A última decisão do maior pensador mundial sobre decisões
Artigo publicado originalmente no The Wall Street Journal, na coluna de Jason Zweig, The Intelligent Investor
Pouco tempo antes de Daniel Kahneman falecer, em março de 2023, ele enviou por email uma mensagem aos seus amigos: ele tinha escolhido terminar a sua vida na Suíça. Alguns dos amigos continuam a debater-se com a sua escolha.
Em meados de março de 2024, Daniel Kahneman voou de Nova Iorque para Paris com a sua companheira, Barbara Tversky, para se juntar à sua filha e à sua família. Passaram dias a passear pela cidade, visitaram museus, assistiram ao ballet, e saborearam soufflés e mousse de chocolate. Por volta de 22 de março, Kahneman, que tinha completado 90 anos nesse mês, começou também a aneviar, por email, uma mensagem pessoal a várias dúzias das pessoas de quem era mais chegado.

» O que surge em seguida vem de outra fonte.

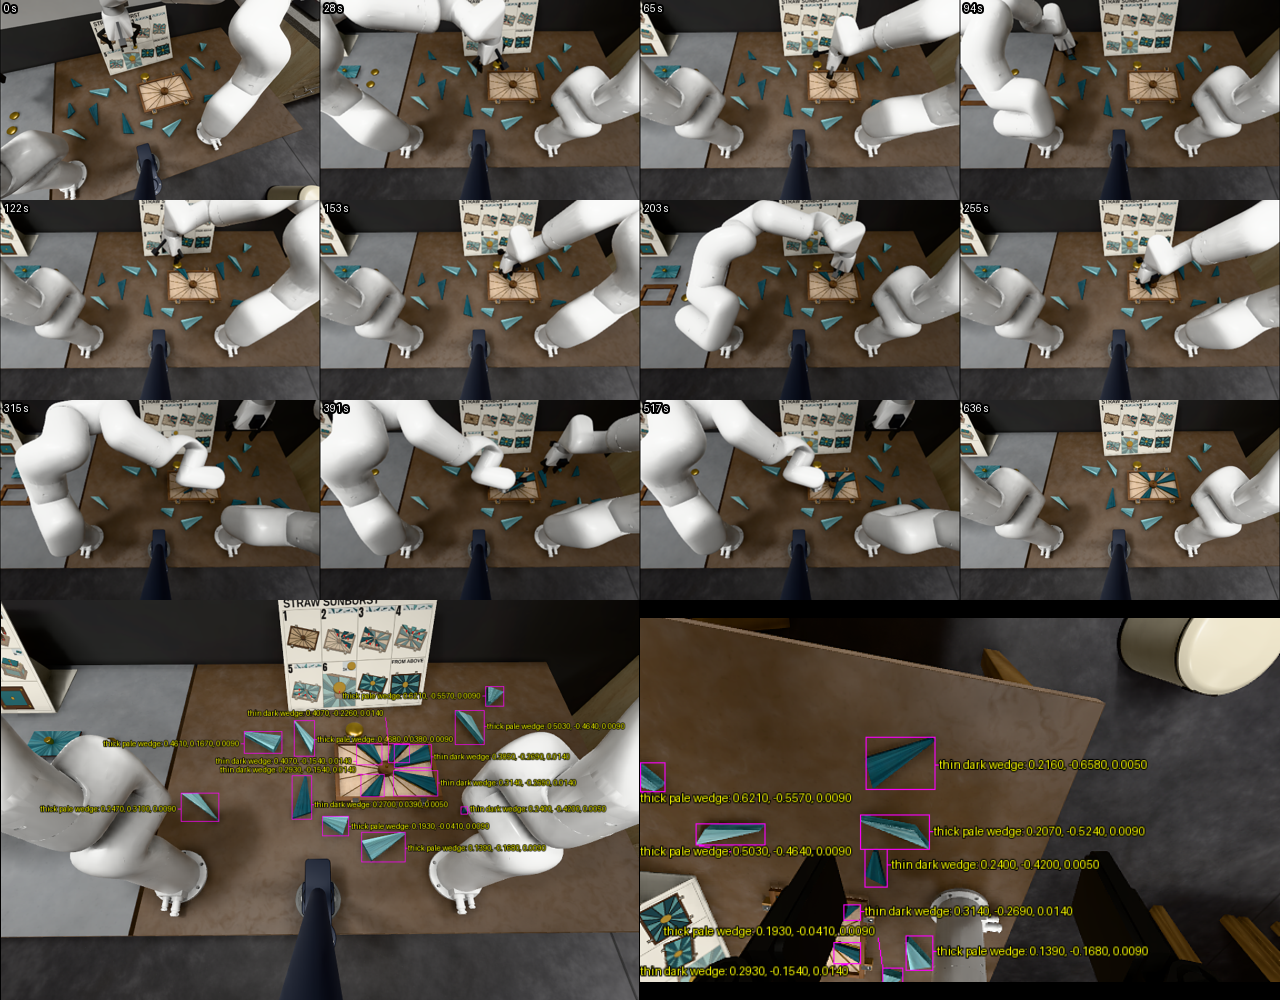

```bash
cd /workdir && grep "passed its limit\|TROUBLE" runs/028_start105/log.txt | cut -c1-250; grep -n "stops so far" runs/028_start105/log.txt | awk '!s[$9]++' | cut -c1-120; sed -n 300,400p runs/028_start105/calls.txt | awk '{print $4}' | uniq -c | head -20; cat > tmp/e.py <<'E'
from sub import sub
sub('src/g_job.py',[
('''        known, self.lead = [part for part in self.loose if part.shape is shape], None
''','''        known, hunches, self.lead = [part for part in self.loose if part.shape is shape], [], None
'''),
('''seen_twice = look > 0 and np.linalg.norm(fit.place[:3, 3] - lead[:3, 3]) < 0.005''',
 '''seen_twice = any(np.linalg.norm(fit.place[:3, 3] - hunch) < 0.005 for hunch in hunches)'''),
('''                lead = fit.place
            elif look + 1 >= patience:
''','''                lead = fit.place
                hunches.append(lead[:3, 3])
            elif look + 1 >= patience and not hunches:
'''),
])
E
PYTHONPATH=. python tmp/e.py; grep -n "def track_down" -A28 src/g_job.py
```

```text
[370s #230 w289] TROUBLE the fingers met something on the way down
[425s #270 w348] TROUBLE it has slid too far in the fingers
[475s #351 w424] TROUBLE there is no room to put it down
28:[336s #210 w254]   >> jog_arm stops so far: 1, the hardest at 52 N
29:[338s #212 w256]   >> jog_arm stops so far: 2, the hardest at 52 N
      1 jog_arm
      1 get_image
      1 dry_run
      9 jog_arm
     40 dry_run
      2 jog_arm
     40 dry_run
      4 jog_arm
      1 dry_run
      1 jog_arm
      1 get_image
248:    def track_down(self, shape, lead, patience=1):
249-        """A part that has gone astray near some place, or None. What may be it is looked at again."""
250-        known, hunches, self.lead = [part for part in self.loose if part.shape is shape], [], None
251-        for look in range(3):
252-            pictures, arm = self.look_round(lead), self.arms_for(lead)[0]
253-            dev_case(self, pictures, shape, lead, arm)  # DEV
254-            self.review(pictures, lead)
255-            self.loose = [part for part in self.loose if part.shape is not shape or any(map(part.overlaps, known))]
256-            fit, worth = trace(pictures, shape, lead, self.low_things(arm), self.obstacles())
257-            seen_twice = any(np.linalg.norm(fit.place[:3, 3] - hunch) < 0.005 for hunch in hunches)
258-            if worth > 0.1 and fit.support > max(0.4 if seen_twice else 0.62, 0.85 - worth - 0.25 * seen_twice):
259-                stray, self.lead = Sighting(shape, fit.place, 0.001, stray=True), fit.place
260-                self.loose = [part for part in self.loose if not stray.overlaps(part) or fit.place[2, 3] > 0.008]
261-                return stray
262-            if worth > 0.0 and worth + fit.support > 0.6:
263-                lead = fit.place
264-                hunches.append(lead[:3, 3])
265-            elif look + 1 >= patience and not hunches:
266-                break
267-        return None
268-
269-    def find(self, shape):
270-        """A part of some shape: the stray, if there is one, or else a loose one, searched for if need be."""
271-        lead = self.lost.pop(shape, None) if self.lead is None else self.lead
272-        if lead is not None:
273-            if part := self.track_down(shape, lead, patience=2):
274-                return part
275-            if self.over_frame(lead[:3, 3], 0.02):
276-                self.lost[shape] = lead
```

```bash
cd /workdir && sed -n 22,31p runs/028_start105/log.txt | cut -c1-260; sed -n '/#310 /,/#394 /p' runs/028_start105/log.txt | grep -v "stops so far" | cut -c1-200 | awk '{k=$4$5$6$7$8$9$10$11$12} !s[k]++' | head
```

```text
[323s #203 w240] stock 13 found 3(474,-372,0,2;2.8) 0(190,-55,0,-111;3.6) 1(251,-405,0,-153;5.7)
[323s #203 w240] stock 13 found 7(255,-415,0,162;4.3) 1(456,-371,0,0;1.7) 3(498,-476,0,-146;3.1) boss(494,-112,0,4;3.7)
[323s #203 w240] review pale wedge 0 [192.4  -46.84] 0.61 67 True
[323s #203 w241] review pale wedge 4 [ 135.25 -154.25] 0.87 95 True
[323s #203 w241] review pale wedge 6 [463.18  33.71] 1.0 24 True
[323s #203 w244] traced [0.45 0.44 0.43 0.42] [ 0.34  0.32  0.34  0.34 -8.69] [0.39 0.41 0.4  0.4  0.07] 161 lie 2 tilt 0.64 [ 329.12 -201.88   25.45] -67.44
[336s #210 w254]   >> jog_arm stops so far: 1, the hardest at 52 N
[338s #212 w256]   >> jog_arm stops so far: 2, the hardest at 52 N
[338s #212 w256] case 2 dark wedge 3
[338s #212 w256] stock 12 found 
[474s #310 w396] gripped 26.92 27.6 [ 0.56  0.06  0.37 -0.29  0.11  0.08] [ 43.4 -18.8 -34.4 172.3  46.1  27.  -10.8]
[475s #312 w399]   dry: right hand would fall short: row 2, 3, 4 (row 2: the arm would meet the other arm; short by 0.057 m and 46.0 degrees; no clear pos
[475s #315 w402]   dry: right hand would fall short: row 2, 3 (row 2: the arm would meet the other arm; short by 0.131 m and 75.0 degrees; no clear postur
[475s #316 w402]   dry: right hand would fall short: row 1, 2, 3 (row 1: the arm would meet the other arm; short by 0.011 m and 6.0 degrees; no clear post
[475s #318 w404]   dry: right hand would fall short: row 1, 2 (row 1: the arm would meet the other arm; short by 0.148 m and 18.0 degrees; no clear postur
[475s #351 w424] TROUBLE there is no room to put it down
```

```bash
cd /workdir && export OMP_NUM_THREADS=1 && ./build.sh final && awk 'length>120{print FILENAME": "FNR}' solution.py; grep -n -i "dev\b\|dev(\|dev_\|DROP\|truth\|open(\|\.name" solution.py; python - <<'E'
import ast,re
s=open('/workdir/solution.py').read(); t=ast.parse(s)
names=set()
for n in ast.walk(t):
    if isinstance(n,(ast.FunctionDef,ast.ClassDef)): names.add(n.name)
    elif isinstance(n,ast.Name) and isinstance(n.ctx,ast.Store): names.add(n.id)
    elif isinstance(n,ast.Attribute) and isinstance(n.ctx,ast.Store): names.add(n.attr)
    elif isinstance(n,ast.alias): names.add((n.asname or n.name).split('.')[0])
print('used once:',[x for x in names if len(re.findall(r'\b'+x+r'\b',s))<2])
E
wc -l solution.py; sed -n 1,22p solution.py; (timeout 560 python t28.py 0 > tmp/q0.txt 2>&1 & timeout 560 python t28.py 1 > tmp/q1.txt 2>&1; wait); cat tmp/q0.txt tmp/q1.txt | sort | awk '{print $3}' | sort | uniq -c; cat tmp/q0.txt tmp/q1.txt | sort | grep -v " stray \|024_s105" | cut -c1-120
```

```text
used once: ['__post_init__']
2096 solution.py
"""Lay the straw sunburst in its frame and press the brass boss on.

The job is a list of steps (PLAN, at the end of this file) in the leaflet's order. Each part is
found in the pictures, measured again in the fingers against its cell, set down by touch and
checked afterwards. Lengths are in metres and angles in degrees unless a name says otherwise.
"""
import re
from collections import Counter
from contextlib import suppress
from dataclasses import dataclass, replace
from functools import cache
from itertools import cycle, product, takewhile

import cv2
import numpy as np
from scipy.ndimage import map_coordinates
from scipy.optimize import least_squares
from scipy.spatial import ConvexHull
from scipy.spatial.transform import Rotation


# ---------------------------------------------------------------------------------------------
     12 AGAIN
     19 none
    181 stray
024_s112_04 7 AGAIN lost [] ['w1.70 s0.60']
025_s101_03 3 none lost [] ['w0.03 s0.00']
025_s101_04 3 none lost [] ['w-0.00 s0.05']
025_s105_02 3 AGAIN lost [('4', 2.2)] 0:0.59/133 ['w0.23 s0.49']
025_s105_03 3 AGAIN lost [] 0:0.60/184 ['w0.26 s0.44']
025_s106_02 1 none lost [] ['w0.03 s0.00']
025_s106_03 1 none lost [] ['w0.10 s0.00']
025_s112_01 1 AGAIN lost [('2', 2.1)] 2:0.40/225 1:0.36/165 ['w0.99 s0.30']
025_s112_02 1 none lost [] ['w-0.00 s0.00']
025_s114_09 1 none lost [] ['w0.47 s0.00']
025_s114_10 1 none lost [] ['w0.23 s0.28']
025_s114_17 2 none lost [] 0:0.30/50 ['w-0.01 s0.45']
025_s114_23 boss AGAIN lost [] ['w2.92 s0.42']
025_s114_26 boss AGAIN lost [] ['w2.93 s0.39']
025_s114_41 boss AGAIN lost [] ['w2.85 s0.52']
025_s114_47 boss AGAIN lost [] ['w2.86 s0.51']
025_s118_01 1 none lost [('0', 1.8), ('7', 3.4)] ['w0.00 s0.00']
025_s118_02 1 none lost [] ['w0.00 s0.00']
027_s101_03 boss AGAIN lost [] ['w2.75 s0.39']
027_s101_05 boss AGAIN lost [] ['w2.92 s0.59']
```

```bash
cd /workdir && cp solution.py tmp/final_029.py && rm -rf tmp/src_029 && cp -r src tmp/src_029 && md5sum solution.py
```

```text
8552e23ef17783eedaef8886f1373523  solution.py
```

A 26 de março, Kahneman deixou a sua família e voou para a Suíça. O email explicava porquê:
Esta é uma carta de despedida que estou a enviar aos meus amigos para lhes dizer que estou a caminho da Suíça, onde a minha vida terminará a 27 de março.
Kahneman foi um dos pensadores mais influentes do mundo – psicólogo na Universidade de Princeton, vencedor do Prémio Nobel de economia e autor do blockbuster internacional, “Thinking, Fast and Slow”, publicado pela primeira vez em 2011. Dedicou a sua longa carreira ao estudo das imperfeições e inconsistências da tomada de decisões humanas. Segundo a maioria das opiniões – embora não a sua – Kahneman encontrava-se ainda de razoavelmente boa saúde física e mental quando escolheu morrer.
Quando foi anunciada, há quase um ano, a morte de Kahneman foi lamentada um pouco por todo o mundo. Porém, só a família e alguns amigos mais íntimos sabiam que esta tinha ocorrido numa clínica de suicídio assistido na Suíça. Alguns destes amigos e familiares estão ainda a tentar compreender e aceitar a sua decisão.
Eu também. Conhecia Kahneman há quase três décadas e passei dois anos, excitantes e exasperantes, a ajudá-lo a pesquisar, escrever e editar “Thinking, Fast and Slow”. Em 2008, tivemos um “divórcio do livro”, pois Danny sentia que precisava de seguir o seu próprio caminho para terminar o livro – e eu juntei-me ao The Wall Street Journal.
A nossa separação, no entanto, foi amigável; nos anos seguintes, entrevistei-o em eventos ao vivo e regularmente para a minha coluna de investimentos no Journal. Mantínhamo-nos em contacto por email e telefone. Não recebi o seu email final, embora várias pessoas o tenham partilhado comigo no último ano.
Para mim, a morte de Danny desperta todo o tipo de sentimentos. Quando estava na universidade, o meu pai tirou a própria vida com uma overdose de comprimidos para dormir. O meu pai, no entanto, estava a sofrer dores excruciantes; o cancro do pulmão tinha metastizado para os seus ossos e, após várias cirurgias, ele recusou-se a permitir que os médicos o continuassem a tratar sem esperança de cura.
A minha mãe e o meu irmão e eu segurámos-lhe as mãos e dissemos-lhe que o amávamos. Durante a vigília noturna, eu adormeci, sentado na sua cama; quando acordei, o meu pai tinha partido.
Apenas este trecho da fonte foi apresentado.